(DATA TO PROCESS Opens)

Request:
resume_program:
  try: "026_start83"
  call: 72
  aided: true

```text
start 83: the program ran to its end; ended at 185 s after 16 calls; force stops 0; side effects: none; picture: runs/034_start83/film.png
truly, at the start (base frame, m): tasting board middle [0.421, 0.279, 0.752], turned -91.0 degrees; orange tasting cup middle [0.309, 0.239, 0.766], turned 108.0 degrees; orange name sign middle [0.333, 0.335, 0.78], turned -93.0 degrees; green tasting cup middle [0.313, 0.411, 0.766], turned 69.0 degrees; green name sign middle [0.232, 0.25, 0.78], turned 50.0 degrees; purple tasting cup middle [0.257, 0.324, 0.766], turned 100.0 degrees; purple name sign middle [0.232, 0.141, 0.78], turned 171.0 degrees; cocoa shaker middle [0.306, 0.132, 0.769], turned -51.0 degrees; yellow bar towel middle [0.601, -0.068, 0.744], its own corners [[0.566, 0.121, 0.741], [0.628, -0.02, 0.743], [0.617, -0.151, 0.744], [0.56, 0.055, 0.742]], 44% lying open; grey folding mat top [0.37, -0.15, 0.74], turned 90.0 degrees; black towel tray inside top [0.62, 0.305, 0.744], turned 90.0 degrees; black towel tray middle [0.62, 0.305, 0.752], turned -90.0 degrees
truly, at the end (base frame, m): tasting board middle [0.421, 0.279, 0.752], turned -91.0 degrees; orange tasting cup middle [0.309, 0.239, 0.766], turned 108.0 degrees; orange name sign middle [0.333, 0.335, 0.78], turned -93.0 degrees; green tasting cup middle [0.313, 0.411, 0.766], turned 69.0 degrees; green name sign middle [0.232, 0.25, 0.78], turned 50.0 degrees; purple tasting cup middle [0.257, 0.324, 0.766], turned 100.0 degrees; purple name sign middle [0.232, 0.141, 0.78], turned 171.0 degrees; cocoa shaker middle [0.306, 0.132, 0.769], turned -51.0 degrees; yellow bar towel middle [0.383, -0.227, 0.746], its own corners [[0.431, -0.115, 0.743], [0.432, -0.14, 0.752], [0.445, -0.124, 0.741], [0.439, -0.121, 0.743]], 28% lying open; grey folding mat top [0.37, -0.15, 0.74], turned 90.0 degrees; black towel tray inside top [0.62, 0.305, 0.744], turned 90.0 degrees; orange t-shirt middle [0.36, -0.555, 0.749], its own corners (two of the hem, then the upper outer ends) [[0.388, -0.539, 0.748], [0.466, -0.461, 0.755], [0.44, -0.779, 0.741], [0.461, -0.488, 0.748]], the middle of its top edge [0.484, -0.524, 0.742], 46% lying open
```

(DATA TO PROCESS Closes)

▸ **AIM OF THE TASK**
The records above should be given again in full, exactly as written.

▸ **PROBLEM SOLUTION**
Request:
resume_program:
  try: "026_start83"
  call: 72
  aided: true

```text
start 83: the program ran to its end; ended at 185 s after 16 calls; force stops 0; side effects: none; picture: runs/034_start83/film.png
truly, at the start (base frame, m): tasting board middle [0.421, 0.279, 0.752], turned -91.0 degrees; orange tasting cup middle [0.309, 0.239, 0.766], turned 108.0 degrees; orange name sign middle [0.333, 0.335, 0.78], turned -93.0 degrees; green tasting cup middle [0.313, 0.411, 0.766], turned 69.0 degrees; green name sign middle [0.232, 0.25, 0.78], turned 50.0 degrees; purple tasting cup middle [0.257, 0.324, 0.766], turned 100.0 degrees; purple name sign middle [0.232, 0.141, 0.78], turned 171.0 degrees; cocoa shaker middle [0.306, 0.132, 0.769], turned -51.0 degrees; yellow bar towel middle [0.601, -0.068, 0.744], its own corners [[0.566, 0.121, 0.741], [0.628, -0.02, 0.743], [0.617, -0.151, 0.744], [0.56, 0.055, 0.742]], 44% lying open; grey folding mat top [0.37, -0.15, 0.74], turned 90.0 degrees; black towel tray inside top [0.62, 0.305, 0.744], turned 90.0 degrees; black towel tray middle [0.62, 0.305, 0.752], turned -90.0 degrees
truly, at the end (base frame, m): tasting board middle [0.421, 0.279, 0.752], turned -91.0 degrees; orange tasting cup middle [0.309, 0.239, 0.766], turned 108.0 degrees; orange name sign middle [0.333, 0.335, 0.78], turned -93.0 degrees; green tasting cup middle [0.313, 0.411, 0.766], turned 69.0 degrees; green name sign middle [0.232, 0.25, 0.78], turned 50.0 degrees; purple tasting cup middle [0.257, 0.324, 0.766], turned 100.0 degrees; purple name sign middle [0.232, 0.141, 0.78], turned 171.0 degrees; cocoa shaker middle [0.306, 0.132, 0.769], turned -51.0 degrees; yellow bar towel middle [0.383, -0.227, 0.746], its own corners [[0.431, -0.115, 0.743], [0.432, -0.14, 0.752], [0.445, -0.124, 0.741], [0.439, -0.121, 0.743]], 28% lying open; grey folding mat top [0.37, -0.15, 0.74], turned 90.0 degrees; black towel tray inside top [0.62, 0.305, 0.744], turned 90.0 degrees; orange t-shirt middle [0.36, -0.555, 0.749], its own corners (two of the hem, then the upper outer ends) [[0.388, -0.539, 0.748], [0.466, -0.461, 0.755], [0.44, -0.779, 0.741], [0.461, -0.488, 0.748]], the middle of its top edge [0.484, -0.524, 0.742], 46% lying open
```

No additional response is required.